Oranges…  I see. I feel. I taste….

Oranges as a creative writing prompt?

I could turn this into a blog. I’ve needed to blog for months. Fallen way behind, doing other writing and editing and living. Blogs are important for writers to keep up. Mine is particularly important, because I’ve dedicated it to sharing God, in little “penpoints” of light.

Why not?Oranges

I was nine, just home from school, and ready to play. The garden patch with its tangle of dried plants and weeds beckoned my little brother and I into a game of Hide-and-seek.

Run and disappear into the weeds. Wait for footsteps. Jump up. Run. Repeat. Laugh a lot.

Trip. Fall down. Scream. Leap up. Scream some more. Swat at yellow jackets angry that you landed on their home. Dash to yours.

Mom met me at the door, stripped off my clothes, and prepared a tub of water and Epson salts. As she sponged the healing potion over my seventeen stings, my tears subsided.

“You stay here and soak,” she cooed. “I will bring you something to help you relax.”

Enter oranges.

A plate of orange wedges placed, eye level, on the edge of my tub. A whole plate of expensive and therefore, scarce and carefully doled out fruit, all to myself. To be savored in private. One at a time. Each section glistened with succulent promise. Mom smiled, turned, and closed the door.

oranges 3

My nose touched the plate. I sniffed the tangy, citrus burst, then closed my eyes and took time to inhale the smell of comfort.

The surface of the wedge of orange between my fingers pressed firm yet pliable, smooth yet dimpled. Most of the wedges included the globular flesh of the orange’s navel. I would tug them off to savor their peculiar texture and their enhanced sweetness. Under the skin, a layer of white cushioned the juice. Perfect. The pith of a navel orange would extend the pleasure.

I sank back into my very first luxury soak, and brought the orange to my lips. As the elixir slipped between my teeth and over my tongue, the stings on my body receded. I sucked the wedge dry and reached for another. And another. Life was again worth a game of Hide-and-seek.

As my friend, Grand Andrew wrote and sings, I was “living in the luxury of the little things.” (Check out his music, here. Grant Andrew Music )

To this day when I’m in pain, and if I’ll remember, there is comfort in the little things. There is luxury and solace in the smell, the taste, the feel of the oranges in my life.
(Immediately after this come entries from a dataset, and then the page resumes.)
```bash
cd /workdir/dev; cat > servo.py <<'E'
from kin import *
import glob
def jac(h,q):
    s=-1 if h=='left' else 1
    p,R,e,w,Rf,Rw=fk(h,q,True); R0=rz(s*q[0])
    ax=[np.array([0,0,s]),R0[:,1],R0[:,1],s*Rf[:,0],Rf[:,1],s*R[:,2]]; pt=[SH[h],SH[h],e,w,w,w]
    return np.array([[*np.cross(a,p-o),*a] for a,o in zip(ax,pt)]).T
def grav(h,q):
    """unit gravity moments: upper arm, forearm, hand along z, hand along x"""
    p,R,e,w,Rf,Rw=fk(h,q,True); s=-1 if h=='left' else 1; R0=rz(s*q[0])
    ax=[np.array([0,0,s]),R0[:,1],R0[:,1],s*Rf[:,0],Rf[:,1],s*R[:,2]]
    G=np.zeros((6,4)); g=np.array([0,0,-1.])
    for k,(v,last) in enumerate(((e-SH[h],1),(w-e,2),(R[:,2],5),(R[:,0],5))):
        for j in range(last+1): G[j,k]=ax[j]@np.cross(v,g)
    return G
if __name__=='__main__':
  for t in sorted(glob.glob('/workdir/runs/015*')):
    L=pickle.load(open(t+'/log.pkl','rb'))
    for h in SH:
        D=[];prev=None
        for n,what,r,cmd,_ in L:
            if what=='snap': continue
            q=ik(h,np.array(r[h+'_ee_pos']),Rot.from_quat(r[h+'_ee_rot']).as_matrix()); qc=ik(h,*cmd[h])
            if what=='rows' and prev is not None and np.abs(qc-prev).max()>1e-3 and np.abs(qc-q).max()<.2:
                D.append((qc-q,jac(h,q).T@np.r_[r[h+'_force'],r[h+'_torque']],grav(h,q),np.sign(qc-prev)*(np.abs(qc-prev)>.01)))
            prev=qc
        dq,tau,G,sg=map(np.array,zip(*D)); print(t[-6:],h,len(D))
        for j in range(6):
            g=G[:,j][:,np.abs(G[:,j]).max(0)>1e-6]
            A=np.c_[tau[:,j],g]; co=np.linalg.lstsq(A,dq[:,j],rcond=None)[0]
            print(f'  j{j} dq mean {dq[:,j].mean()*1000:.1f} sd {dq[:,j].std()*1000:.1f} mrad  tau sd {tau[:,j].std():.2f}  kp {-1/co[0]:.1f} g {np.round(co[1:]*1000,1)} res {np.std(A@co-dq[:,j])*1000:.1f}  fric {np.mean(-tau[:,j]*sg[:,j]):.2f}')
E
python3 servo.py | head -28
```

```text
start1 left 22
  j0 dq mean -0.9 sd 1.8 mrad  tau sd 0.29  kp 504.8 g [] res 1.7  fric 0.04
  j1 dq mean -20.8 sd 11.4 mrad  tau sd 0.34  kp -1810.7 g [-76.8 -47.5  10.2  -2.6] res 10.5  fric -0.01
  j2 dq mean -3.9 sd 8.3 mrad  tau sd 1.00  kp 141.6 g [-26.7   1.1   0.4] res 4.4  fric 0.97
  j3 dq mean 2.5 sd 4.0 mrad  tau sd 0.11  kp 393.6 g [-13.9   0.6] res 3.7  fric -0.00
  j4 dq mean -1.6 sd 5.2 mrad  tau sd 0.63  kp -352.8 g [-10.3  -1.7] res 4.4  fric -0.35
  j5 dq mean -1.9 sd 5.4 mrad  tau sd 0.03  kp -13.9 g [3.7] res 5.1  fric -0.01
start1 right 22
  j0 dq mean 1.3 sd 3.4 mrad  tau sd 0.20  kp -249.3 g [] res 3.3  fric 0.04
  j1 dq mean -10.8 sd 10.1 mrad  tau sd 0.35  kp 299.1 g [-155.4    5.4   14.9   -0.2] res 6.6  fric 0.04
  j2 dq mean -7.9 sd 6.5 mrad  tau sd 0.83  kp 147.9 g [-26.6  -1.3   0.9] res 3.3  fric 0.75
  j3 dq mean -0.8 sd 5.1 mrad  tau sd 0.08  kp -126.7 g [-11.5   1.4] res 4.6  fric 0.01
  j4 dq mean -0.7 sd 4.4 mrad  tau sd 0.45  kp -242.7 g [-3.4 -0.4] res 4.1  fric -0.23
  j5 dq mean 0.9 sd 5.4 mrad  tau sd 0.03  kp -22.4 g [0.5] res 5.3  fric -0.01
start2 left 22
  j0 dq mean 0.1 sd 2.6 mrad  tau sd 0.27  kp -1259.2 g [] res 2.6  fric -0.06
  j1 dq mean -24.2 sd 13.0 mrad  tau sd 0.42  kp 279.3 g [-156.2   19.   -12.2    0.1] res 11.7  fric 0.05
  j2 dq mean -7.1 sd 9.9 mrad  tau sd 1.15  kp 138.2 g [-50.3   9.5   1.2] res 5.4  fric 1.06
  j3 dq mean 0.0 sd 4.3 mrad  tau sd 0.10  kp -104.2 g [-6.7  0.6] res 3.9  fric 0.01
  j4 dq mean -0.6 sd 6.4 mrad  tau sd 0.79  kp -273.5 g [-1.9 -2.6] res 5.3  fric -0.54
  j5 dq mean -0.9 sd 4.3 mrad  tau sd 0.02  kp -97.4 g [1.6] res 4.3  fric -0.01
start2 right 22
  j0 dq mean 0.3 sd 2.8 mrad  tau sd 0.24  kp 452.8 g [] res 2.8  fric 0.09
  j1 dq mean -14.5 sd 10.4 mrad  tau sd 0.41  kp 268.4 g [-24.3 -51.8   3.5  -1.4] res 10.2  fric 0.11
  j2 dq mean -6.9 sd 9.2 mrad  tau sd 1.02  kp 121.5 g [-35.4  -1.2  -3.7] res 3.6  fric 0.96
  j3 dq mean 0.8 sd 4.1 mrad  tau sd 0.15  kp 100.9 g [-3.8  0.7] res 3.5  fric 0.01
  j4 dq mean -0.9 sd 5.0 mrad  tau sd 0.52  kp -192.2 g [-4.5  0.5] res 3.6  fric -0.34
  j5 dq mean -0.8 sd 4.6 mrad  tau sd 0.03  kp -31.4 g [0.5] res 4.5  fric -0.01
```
 “The [orange] trees of the Lord are watered abundantly.” – Psalms 104:16

If I take the time to relax and enjoy God’s simple gifts, so are my days.

Food Distribution Centers

“They need help unloading a trailer of food.” The coordinator at the flood response crisis center handed me, my husband, and a local friend a work order. “It’s a church, or what used to be.” She shook her head of gray hair as she turned to the next group of volunteers.


Inside our truck, we followed her directions through an isolated river town in the heart of the West Virginia mountains. Flood cleanup had been going on for over a week. Soggy possessions piled along the streets next to homes that were now empty shells, filled, not with children’s laughter or a mother’s prayer, but with mud and mold.


Mounds of dirt and debris lined the sides of a strip mall’s parking lot. Outside the town’s only grocery store, shopping carts tangled with twisted metal shelving. The nearest food store was nearly an hour’s drive away.

Connected at the far end, the church shared the mall’s disaster, but this flood casualty was undeniably still a church. I have seen strip mall churches before, with their flat fronts blending into the mall’s length of bland architecture with perhaps a small sign above the door, but evidently, this church had never planned to hide. Its church-y facade with cupola and cross still proclaimed its identity. From the outside.

We parked the truck, asked how we could help, and walked through the doors.

Church – padded pews and stained glass windows. Songs of worship, words of praise. Prayers. A place of respite in a week of stress. A place for spirits to be fed with the Bread of Life.

But not this one. Not now. Not after the river had risen and with a roar, claimed its interior. Walls, ceiling, and floors, already stripped clean by volunteers, offered no such sanctuary.

Interior of WV Church

“We will use this pile of boards to keep the food up off the wet concrete,” the pastor instructed, seeming resigned to his tragedy.

We started hauling lumber to turn a church into a food distribution center, and, in the process, constructed a real life object lesson.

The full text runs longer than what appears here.